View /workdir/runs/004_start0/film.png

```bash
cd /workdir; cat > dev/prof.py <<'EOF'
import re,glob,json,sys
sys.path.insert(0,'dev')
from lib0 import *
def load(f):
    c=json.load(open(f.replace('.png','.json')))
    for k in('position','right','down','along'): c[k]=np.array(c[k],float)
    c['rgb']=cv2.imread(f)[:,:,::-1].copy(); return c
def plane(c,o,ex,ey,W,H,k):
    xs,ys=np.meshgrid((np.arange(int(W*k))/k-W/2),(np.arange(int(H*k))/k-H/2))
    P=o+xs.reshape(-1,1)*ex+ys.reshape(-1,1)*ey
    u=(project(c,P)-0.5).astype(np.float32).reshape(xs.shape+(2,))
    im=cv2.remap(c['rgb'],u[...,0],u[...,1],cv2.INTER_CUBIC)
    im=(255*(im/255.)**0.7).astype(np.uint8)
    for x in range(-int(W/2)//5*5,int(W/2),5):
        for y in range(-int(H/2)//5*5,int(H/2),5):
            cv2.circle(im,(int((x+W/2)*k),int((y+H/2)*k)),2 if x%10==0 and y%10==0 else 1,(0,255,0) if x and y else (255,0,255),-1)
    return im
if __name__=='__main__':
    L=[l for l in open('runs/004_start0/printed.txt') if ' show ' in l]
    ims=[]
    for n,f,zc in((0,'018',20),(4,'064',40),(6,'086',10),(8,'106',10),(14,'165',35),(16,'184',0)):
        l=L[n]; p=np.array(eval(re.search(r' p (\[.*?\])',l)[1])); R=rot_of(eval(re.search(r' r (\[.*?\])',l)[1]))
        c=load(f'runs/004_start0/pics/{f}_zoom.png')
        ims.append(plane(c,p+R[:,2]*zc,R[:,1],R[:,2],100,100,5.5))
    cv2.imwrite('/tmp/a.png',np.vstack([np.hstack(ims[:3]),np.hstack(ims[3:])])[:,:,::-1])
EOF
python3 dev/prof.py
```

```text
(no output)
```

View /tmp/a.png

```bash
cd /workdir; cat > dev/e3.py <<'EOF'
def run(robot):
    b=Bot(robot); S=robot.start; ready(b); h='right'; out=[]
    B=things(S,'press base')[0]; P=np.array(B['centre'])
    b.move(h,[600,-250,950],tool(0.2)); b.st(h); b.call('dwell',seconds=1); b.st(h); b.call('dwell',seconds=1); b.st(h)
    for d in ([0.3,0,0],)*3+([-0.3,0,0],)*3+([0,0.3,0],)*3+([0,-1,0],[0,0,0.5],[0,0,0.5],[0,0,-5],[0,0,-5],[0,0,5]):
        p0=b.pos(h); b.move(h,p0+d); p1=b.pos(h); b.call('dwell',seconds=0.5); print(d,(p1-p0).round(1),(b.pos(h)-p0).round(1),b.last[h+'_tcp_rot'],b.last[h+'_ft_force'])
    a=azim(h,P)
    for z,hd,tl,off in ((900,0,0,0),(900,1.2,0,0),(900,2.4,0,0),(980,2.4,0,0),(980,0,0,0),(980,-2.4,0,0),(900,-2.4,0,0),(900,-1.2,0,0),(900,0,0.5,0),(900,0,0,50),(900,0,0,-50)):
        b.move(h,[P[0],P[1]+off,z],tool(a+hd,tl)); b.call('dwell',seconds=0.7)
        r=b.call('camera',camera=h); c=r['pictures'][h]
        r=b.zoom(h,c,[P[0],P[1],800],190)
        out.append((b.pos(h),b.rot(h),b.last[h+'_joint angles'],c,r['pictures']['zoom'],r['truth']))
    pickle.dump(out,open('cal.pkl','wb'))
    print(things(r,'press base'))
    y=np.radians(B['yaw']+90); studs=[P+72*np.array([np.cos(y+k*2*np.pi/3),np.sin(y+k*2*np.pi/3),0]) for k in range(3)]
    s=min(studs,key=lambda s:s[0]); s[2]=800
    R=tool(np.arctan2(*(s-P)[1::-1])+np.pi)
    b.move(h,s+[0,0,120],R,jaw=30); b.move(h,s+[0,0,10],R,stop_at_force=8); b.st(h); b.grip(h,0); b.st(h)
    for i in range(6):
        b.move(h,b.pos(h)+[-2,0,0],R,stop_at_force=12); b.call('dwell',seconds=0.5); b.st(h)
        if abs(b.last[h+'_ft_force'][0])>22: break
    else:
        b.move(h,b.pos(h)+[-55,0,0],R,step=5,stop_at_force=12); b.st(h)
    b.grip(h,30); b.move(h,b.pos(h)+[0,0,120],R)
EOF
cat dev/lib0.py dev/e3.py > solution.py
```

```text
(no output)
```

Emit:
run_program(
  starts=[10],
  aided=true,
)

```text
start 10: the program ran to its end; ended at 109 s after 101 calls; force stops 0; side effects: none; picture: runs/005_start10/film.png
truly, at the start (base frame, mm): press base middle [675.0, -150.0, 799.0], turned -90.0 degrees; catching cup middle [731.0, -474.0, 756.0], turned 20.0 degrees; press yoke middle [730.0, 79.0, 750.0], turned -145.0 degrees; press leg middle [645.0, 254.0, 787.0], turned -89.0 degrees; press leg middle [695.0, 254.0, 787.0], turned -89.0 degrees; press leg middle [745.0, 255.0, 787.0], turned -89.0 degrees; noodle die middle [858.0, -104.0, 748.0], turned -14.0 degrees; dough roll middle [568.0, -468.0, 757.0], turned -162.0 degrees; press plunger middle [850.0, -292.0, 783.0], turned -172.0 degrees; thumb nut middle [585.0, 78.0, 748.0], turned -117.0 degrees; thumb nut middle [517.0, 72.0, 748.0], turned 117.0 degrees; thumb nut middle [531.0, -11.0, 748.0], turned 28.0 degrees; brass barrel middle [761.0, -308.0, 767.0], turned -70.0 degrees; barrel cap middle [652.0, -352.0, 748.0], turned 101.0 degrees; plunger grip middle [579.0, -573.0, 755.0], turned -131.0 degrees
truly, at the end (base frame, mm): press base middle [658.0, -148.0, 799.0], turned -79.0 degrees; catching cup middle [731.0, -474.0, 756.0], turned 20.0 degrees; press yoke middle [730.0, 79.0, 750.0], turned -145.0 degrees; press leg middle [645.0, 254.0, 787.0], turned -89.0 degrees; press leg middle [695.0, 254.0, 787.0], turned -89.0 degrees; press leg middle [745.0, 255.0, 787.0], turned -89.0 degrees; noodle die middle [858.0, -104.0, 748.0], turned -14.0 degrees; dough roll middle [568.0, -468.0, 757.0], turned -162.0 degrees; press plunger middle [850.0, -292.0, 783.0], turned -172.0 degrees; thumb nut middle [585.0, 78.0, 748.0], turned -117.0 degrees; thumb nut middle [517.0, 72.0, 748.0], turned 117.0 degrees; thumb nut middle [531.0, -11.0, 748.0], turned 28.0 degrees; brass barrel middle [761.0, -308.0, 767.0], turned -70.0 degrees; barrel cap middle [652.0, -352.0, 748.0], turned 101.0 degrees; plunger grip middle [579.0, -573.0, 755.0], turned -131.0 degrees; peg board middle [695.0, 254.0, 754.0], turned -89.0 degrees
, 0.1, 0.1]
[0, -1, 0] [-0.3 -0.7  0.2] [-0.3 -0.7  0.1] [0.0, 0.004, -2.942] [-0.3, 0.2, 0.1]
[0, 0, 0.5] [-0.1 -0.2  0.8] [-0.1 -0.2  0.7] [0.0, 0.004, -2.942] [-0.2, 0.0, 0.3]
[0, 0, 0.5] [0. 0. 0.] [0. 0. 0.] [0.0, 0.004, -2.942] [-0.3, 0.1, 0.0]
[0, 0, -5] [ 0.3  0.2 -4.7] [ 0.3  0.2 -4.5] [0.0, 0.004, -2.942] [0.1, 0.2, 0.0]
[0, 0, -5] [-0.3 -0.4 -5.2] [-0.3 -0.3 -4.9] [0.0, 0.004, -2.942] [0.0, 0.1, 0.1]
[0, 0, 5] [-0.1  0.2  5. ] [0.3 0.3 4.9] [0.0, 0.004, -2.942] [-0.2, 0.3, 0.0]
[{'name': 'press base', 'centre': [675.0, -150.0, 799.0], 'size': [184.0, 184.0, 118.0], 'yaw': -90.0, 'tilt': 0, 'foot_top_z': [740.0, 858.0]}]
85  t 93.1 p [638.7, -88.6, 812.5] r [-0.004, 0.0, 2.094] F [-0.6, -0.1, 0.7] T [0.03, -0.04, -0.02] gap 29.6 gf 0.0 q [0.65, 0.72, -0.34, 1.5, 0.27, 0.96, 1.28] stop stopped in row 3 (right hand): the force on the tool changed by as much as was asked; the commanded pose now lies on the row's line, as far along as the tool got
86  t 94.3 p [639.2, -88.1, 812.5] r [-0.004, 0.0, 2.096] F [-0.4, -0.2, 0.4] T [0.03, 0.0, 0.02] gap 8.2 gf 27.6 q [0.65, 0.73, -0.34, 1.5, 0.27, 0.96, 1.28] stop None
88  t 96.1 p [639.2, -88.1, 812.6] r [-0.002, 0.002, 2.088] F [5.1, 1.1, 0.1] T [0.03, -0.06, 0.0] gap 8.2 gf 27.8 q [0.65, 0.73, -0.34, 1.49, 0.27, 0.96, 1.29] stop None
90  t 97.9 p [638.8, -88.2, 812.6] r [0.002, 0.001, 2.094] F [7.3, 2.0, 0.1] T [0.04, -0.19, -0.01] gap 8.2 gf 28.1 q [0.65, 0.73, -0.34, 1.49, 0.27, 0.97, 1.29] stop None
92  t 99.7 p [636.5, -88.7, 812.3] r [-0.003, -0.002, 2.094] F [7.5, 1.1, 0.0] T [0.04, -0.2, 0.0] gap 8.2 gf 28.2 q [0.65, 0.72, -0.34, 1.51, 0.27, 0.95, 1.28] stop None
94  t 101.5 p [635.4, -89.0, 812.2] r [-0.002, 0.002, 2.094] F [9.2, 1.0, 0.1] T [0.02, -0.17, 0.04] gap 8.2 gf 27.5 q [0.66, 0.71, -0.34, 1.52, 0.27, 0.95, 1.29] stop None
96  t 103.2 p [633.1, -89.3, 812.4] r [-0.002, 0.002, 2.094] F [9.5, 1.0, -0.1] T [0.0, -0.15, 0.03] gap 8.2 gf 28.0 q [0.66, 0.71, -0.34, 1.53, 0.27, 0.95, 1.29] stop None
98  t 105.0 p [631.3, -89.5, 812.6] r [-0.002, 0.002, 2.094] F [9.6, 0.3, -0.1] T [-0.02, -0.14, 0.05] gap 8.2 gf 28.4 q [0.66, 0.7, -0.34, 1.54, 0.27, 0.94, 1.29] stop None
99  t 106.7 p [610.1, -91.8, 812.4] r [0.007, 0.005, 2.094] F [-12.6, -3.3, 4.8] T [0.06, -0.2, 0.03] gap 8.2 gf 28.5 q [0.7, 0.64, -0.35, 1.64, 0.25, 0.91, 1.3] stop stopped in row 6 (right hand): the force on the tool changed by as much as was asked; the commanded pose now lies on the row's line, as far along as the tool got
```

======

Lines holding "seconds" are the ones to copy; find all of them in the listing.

    b.move(h,[600,-250,950],tool(0.2)); b.st(h); b.call('dwell',seconds=1); b.st(h); b.call('dwell',seconds=1); b.st(h)
        p0=b.pos(h); b.move(h,p0+d); p1=b.pos(h); b.call('dwell',seconds=0.5); print(d,(p1-p0).round(1),(b.pos(h)-p0).round(1),b.last[h+'_tcp_rot'],b.last[h+'_ft_force'])
        b.move(h,[P[0],P[1]+off,z],tool(a+hd,tl)); b.call('dwell',seconds=0.7)
        b.move(h,b.pos(h)+[-2,0,0],R,stop_at_force=12); b.call('dwell',seconds=0.5); b.st(h)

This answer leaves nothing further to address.